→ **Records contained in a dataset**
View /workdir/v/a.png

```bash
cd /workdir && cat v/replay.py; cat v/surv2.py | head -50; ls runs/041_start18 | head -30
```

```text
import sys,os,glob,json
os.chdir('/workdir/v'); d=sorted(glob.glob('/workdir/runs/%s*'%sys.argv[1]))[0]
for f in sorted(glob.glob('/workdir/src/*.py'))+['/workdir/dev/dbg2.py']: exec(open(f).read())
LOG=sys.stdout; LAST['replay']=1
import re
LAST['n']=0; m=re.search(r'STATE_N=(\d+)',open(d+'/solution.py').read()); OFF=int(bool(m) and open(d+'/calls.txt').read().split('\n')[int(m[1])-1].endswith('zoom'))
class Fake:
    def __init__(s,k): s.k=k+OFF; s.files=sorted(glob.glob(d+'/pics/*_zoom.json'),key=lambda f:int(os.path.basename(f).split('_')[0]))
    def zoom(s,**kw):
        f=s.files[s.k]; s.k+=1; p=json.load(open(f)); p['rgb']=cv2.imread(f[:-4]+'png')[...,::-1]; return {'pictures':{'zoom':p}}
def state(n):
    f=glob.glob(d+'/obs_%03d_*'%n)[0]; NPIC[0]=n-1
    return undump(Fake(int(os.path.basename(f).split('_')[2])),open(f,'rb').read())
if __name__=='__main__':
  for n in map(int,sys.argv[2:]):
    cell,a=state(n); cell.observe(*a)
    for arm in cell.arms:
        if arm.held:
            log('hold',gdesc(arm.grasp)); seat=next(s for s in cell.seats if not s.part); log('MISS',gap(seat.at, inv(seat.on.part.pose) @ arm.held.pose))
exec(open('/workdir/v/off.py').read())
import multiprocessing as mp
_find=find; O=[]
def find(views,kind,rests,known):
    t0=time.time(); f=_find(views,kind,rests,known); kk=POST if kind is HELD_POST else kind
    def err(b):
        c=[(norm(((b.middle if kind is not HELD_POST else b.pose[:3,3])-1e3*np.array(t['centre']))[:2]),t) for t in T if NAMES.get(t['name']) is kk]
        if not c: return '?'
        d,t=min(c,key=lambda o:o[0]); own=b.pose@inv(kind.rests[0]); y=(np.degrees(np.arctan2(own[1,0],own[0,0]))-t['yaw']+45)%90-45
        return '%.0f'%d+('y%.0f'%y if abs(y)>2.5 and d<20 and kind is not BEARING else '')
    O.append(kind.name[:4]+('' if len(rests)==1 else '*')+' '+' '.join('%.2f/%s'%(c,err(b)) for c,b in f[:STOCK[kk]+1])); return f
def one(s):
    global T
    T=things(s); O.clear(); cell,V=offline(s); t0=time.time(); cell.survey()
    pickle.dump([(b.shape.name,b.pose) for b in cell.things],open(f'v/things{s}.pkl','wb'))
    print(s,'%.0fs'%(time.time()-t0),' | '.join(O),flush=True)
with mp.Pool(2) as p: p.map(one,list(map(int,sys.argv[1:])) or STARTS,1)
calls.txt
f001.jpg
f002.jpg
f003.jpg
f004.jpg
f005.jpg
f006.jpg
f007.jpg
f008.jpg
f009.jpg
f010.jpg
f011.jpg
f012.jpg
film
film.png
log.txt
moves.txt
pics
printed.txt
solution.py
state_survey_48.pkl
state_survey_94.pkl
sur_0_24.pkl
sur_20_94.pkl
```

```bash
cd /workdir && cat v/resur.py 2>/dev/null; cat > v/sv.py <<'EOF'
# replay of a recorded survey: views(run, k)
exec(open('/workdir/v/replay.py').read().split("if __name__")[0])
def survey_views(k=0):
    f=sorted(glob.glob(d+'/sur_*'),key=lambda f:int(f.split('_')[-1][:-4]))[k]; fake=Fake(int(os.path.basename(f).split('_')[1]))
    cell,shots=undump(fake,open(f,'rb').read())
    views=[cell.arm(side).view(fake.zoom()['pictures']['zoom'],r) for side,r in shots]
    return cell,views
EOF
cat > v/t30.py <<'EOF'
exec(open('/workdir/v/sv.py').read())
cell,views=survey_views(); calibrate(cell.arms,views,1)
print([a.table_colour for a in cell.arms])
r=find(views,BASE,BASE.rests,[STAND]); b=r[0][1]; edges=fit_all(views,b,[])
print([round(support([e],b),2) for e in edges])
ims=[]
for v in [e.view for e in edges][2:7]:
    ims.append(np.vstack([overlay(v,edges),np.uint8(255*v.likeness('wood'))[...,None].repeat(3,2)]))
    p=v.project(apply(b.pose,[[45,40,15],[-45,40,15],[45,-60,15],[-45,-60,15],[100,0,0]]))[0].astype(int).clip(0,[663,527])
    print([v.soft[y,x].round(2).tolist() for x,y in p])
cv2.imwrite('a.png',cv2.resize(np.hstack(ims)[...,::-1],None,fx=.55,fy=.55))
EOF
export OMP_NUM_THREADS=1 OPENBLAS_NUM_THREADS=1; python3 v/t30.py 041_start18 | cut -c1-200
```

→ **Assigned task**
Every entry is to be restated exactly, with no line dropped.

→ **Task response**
View /workdir/v/a.png

```bash
cd /workdir && cat v/replay.py; cat v/surv2.py | head -50; ls runs/041_start18 | head -30
```

```text
import sys,os,glob,json
os.chdir('/workdir/v'); d=sorted(glob.glob('/workdir/runs/%s*'%sys.argv[1]))[0]
for f in sorted(glob.glob('/workdir/src/*.py'))+['/workdir/dev/dbg2.py']: exec(open(f).read())
LOG=sys.stdout; LAST['replay']=1
import re
LAST['n']=0; m=re.search(r'STATE_N=(\d+)',open(d+'/solution.py').read()); OFF=int(bool(m) and open(d+'/calls.txt').read().split('\n')[int(m[1])-1].endswith('zoom'))
class Fake:
    def __init__(s,k): s.k=k+OFF; s.files=sorted(glob.glob(d+'/pics/*_zoom.json'),key=lambda f:int(os.path.basename(f).split('_')[0]))
    def zoom(s,**kw):
        f=s.files[s.k]; s.k+=1; p=json.load(open(f)); p['rgb']=cv2.imread(f[:-4]+'png')[...,::-1]; return {'pictures':{'zoom':p}}
def state(n):
    f=glob.glob(d+'/obs_%03d_*'%n)[0]; NPIC[0]=n-1
    return undump(Fake(int(os.path.basename(f).split('_')[2])),open(f,'rb').read())
if __name__=='__main__':
  for n in map(int,sys.argv[2:]):
    cell,a=state(n); cell.observe(*a)
    for arm in cell.arms:
        if arm.held:
            log('hold',gdesc(arm.grasp)); seat=next(s for s in cell.seats if not s.part); log('MISS',gap(seat.at, inv(seat.on.part.pose) @ arm.held.pose))
exec(open('/workdir/v/off.py').read())
import multiprocessing as mp
_find=find; O=[]
def find(views,kind,rests,known):
    t0=time.time(); f=_find(views,kind,rests,known); kk=POST if kind is HELD_POST else kind
    def err(b):
        c=[(norm(((b.middle if kind is not HELD_POST else b.pose[:3,3])-1e3*np.array(t['centre']))[:2]),t) for t in T if NAMES.get(t['name']) is kk]
        if not c: return '?'
        d,t=min(c,key=lambda o:o[0]); own=b.pose@inv(kind.rests[0]); y=(np.degrees(np.arctan2(own[1,0],own[0,0]))-t['yaw']+45)%90-45
        return '%.0f'%d+('y%.0f'%y if abs(y)>2.5 and d<20 and kind is not BEARING else '')
    O.append(kind.name[:4]+('' if len(rests)==1 else '*')+' '+' '.join('%.2f/%s'%(c,err(b)) for c,b in f[:STOCK[kk]+1])); return f
def one(s):
    global T
    T=things(s); O.clear(); cell,V=offline(s); t0=time.time(); cell.survey()
    pickle.dump([(b.shape.name,b.pose) for b in cell.things],open(f'v/things{s}.pkl','wb'))
    print(s,'%.0fs'%(time.time()-t0),' | '.join(O),flush=True)
with mp.Pool(2) as p: p.map(one,list(map(int,sys.argv[1:])) or STARTS,1)
calls.txt
f001.jpg
f002.jpg
f003.jpg
f004.jpg
f005.jpg
f006.jpg
f007.jpg
f008.jpg
f009.jpg
f010.jpg
f011.jpg
f012.jpg
film
film.png
log.txt
moves.txt
pics
printed.txt
solution.py
state_survey_48.pkl
state_survey_94.pkl
sur_0_24.pkl
sur_20_94.pkl
```

```bash
cd /workdir && cat v/resur.py 2>/dev/null; cat > v/sv.py <<'EOF'
# replay of a recorded survey: views(run, k)
exec(open('/workdir/v/replay.py').read().split("if __name__")[0])
def survey_views(k=0):
    f=sorted(glob.glob(d+'/sur_*'),key=lambda f:int(f.split('_')[-1][:-4]))[k]; fake=Fake(int(os.path.basename(f).split('_')[1]))
    cell,shots=undump(fake,open(f,'rb').read())
    views=[cell.arm(side).view(fake.zoom()['pictures']['zoom'],r) for side,r in shots]
    return cell,views
EOF
cat > v/t30.py <<'EOF'
exec(open('/workdir/v/sv.py').read())
cell,views=survey_views(); calibrate(cell.arms,views,1)
print([a.table_colour for a in cell.arms])
r=find(views,BASE,BASE.rests,[STAND]); b=r[0][1]; edges=fit_all(views,b,[])
print([round(support([e],b),2) for e in edges])
ims=[]
for v in [e.view for e in edges][2:7]:
    ims.append(np.vstack([overlay(v,edges),np.uint8(255*v.likeness('wood'))[...,None].repeat(3,2)]))
    p=v.project(apply(b.pose,[[45,40,15],[-45,40,15],[45,-60,15],[-45,-60,15],[100,0,0]]))[0].astype(int).clip(0,[663,527])
    print([v.soft[y,x].round(2).tolist() for x,y in p])
cv2.imwrite('a.png',cv2.resize(np.hstack(ims)[...,::-1],None,fx=.55,fy=.55))
EOF
export OMP_NUM_THREADS=1 OPENBLAS_NUM_THREADS=1; python3 v/t30.py 041_start18 | cut -c1-200
```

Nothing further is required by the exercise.